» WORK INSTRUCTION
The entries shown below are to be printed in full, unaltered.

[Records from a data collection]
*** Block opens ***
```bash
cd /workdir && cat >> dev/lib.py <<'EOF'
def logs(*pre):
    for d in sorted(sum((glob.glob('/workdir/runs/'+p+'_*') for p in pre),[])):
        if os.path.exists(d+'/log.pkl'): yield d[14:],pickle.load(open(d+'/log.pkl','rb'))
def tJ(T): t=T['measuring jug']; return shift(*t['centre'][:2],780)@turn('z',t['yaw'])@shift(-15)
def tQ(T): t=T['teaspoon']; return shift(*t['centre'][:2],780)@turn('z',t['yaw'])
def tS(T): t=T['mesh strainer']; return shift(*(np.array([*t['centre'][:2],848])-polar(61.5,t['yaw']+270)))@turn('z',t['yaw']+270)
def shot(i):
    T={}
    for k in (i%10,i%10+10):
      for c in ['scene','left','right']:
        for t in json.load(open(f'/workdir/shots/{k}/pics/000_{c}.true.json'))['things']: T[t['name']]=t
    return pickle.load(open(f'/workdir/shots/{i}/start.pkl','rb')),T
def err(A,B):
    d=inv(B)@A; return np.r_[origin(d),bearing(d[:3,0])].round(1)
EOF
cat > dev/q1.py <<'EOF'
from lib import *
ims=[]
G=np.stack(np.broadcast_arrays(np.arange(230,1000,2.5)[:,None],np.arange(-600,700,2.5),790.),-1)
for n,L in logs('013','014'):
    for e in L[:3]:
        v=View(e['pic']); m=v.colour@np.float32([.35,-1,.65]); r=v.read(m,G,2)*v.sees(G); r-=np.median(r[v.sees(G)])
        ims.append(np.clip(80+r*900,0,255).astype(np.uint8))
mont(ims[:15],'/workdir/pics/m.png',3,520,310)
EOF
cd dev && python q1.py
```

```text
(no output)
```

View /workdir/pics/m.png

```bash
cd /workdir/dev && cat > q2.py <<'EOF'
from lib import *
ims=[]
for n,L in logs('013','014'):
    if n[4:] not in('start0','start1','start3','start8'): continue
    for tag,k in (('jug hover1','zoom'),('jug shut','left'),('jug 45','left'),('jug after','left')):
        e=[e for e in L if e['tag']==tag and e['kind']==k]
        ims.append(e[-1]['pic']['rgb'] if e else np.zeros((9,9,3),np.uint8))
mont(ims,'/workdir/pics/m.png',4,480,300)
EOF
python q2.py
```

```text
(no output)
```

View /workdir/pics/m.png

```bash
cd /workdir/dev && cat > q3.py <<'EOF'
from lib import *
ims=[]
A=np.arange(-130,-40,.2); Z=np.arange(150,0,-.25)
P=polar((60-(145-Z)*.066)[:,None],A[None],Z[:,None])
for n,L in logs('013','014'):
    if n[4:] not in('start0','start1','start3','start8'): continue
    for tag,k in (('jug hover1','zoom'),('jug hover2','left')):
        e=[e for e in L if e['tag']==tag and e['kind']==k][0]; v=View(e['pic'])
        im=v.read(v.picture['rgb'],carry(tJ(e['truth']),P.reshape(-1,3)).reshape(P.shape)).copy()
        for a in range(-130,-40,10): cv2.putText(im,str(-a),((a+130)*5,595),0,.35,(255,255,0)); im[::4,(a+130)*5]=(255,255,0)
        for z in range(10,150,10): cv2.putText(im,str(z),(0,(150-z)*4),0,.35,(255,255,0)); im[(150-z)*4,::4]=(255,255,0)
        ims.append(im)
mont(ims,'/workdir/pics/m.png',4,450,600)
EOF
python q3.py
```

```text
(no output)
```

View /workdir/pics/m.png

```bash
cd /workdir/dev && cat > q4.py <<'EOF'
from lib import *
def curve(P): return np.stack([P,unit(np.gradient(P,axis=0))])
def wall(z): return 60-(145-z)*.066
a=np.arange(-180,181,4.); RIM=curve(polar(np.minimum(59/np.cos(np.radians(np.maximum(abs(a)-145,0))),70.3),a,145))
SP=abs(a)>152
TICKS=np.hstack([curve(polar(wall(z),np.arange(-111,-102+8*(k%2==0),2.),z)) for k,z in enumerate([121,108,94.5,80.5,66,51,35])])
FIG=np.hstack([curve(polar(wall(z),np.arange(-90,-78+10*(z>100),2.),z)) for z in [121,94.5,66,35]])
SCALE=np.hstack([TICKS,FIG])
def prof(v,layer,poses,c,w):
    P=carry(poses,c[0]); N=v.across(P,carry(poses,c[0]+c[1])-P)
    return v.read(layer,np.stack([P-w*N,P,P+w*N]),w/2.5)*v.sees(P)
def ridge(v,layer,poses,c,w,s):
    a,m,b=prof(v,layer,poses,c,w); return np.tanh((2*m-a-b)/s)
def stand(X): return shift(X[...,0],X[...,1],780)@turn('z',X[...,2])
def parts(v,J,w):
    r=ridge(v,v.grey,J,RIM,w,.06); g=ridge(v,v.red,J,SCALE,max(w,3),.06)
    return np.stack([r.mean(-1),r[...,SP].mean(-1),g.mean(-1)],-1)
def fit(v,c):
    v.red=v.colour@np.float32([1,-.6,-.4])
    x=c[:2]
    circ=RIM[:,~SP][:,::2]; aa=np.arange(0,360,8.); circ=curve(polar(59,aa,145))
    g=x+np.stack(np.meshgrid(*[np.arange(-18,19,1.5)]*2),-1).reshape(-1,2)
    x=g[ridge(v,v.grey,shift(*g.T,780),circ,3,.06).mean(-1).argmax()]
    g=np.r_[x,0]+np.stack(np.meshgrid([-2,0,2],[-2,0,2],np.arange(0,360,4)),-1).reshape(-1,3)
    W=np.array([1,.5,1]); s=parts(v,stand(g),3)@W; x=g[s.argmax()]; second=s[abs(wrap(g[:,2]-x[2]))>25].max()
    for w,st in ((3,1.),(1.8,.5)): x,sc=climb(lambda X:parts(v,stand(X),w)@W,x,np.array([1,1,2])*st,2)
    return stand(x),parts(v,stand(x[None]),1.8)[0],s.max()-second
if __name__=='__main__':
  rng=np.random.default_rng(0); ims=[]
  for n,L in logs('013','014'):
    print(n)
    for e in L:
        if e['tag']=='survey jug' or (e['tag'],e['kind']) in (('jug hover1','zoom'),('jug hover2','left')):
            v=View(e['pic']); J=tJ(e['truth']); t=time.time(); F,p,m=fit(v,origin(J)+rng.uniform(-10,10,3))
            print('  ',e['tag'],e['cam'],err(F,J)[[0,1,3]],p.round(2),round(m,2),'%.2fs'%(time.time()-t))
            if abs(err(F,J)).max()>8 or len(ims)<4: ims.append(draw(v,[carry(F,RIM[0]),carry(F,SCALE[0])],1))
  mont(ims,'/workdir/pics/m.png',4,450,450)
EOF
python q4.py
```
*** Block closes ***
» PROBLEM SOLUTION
```bash
cd /workdir && cat >> dev/lib.py <<'EOF'
def logs(*pre):
    for d in sorted(sum((glob.glob('/workdir/runs/'+p+'_*') for p in pre),[])):
        if os.path.exists(d+'/log.pkl'): yield d[14:],pickle.load(open(d+'/log.pkl','rb'))
def tJ(T): t=T['measuring jug']; return shift(*t['centre'][:2],780)@turn('z',t['yaw'])@shift(-15)
def tQ(T): t=T['teaspoon']; return shift(*t['centre'][:2],780)@turn('z',t['yaw'])
def tS(T): t=T['mesh strainer']; return shift(*(np.array([*t['centre'][:2],848])-polar(61.5,t['yaw']+270)))@turn('z',t['yaw']+270)
def shot(i):
    T={}
    for k in (i%10,i%10+10):
      for c in ['scene','left','right']:
        for t in json.load(open(f'/workdir/shots/{k}/pics/000_{c}.true.json'))['things']: T[t['name']]=t
    return pickle.load(open(f'/workdir/shots/{i}/start.pkl','rb')),T
def err(A,B):
    d=inv(B)@A; return np.r_[origin(d),bearing(d[:3,0])].round(1)
EOF
cat > dev/q1.py <<'EOF'
from lib import *
ims=[]
G=np.stack(np.broadcast_arrays(np.arange(230,1000,2.5)[:,None],np.arange(-600,700,2.5),790.),-1)
for n,L in logs('013','014'):
    for e in L[:3]:
        v=View(e['pic']); m=v.colour@np.float32([.35,-1,.65]); r=v.read(m,G,2)*v.sees(G); r-=np.median(r[v.sees(G)])
        ims.append(np.clip(80+r*900,0,255).astype(np.uint8))
mont(ims[:15],'/workdir/pics/m.png',3,520,310)
EOF
cd dev && python q1.py
```

```text
(no output)
```

View /workdir/pics/m.png

```bash
cd /workdir/dev && cat > q2.py <<'EOF'
from lib import *
ims=[]
for n,L in logs('013','014'):
    if n[4:] not in('start0','start1','start3','start8'): continue
    for tag,k in (('jug hover1','zoom'),('jug shut','left'),('jug 45','left'),('jug after','left')):
        e=[e for e in L if e['tag']==tag and e['kind']==k]
        ims.append(e[-1]['pic']['rgb'] if e else np.zeros((9,9,3),np.uint8))
mont(ims,'/workdir/pics/m.png',4,480,300)
EOF
python q2.py
```

```text
(no output)
```

View /workdir/pics/m.png

```bash
cd /workdir/dev && cat > q3.py <<'EOF'
from lib import *
ims=[]
A=np.arange(-130,-40,.2); Z=np.arange(150,0,-.25)
P=polar((60-(145-Z)*.066)[:,None],A[None],Z[:,None])
for n,L in logs('013','014'):
    if n[4:] not in('start0','start1','start3','start8'): continue
    for tag,k in (('jug hover1','zoom'),('jug hover2','left')):
        e=[e for e in L if e['tag']==tag and e['kind']==k][0]; v=View(e['pic'])
        im=v.read(v.picture['rgb'],carry(tJ(e['truth']),P.reshape(-1,3)).reshape(P.shape)).copy()
        for a in range(-130,-40,10): cv2.putText(im,str(-a),((a+130)*5,595),0,.35,(255,255,0)); im[::4,(a+130)*5]=(255,255,0)
        for z in range(10,150,10): cv2.putText(im,str(z),(0,(150-z)*4),0,.35,(255,255,0)); im[(150-z)*4,::4]=(255,255,0)
        ims.append(im)
mont(ims,'/workdir/pics/m.png',4,450,600)
EOF
python q3.py
```

```text
(no output)
```

View /workdir/pics/m.png

```bash
cd /workdir/dev && cat > q4.py <<'EOF'
from lib import *
def curve(P): return np.stack([P,unit(np.gradient(P,axis=0))])
def wall(z): return 60-(145-z)*.066
a=np.arange(-180,181,4.); RIM=curve(polar(np.minimum(59/np.cos(np.radians(np.maximum(abs(a)-145,0))),70.3),a,145))
SP=abs(a)>152
TICKS=np.hstack([curve(polar(wall(z),np.arange(-111,-102+8*(k%2==0),2.),z)) for k,z in enumerate([121,108,94.5,80.5,66,51,35])])
FIG=np.hstack([curve(polar(wall(z),np.arange(-90,-78+10*(z>100),2.),z)) for z in [121,94.5,66,35]])
SCALE=np.hstack([TICKS,FIG])
def prof(v,layer,poses,c,w):
    P=carry(poses,c[0]); N=v.across(P,carry(poses,c[0]+c[1])-P)
    return v.read(layer,np.stack([P-w*N,P,P+w*N]),w/2.5)*v.sees(P)
def ridge(v,layer,poses,c,w,s):
    a,m,b=prof(v,layer,poses,c,w); return np.tanh((2*m-a-b)/s)
def stand(X): return shift(X[...,0],X[...,1],780)@turn('z',X[...,2])
def parts(v,J,w):
    r=ridge(v,v.grey,J,RIM,w,.06); g=ridge(v,v.red,J,SCALE,max(w,3),.06)
    return np.stack([r.mean(-1),r[...,SP].mean(-1),g.mean(-1)],-1)
def fit(v,c):
    v.red=v.colour@np.float32([1,-.6,-.4])
    x=c[:2]
    circ=RIM[:,~SP][:,::2]; aa=np.arange(0,360,8.); circ=curve(polar(59,aa,145))
    g=x+np.stack(np.meshgrid(*[np.arange(-18,19,1.5)]*2),-1).reshape(-1,2)
    x=g[ridge(v,v.grey,shift(*g.T,780),circ,3,.06).mean(-1).argmax()]
    g=np.r_[x,0]+np.stack(np.meshgrid([-2,0,2],[-2,0,2],np.arange(0,360,4)),-1).reshape(-1,3)
    W=np.array([1,.5,1]); s=parts(v,stand(g),3)@W; x=g[s.argmax()]; second=s[abs(wrap(g[:,2]-x[2]))>25].max()
    for w,st in ((3,1.),(1.8,.5)): x,sc=climb(lambda X:parts(v,stand(X),w)@W,x,np.array([1,1,2])*st,2)
    return stand(x),parts(v,stand(x[None]),1.8)[0],s.max()-second
if __name__=='__main__':
  rng=np.random.default_rng(0); ims=[]
  for n,L in logs('013','014'):
    print(n)
    for e in L:
        if e['tag']=='survey jug' or (e['tag'],e['kind']) in (('jug hover1','zoom'),('jug hover2','left')):
            v=View(e['pic']); J=tJ(e['truth']); t=time.time(); F,p,m=fit(v,origin(J)+rng.uniform(-10,10,3))
            print('  ',e['tag'],e['cam'],err(F,J)[[0,1,3]],p.round(2),round(m,2),'%.2fs'%(time.time()-t))
            if abs(err(F,J)).max()>8 or len(ims)<4: ims.append(draw(v,[carry(F,RIM[0]),carry(F,SCALE[0])],1))
  mont(ims,'/workdir/pics/m.png',4,450,450)
EOF
python q4.py
```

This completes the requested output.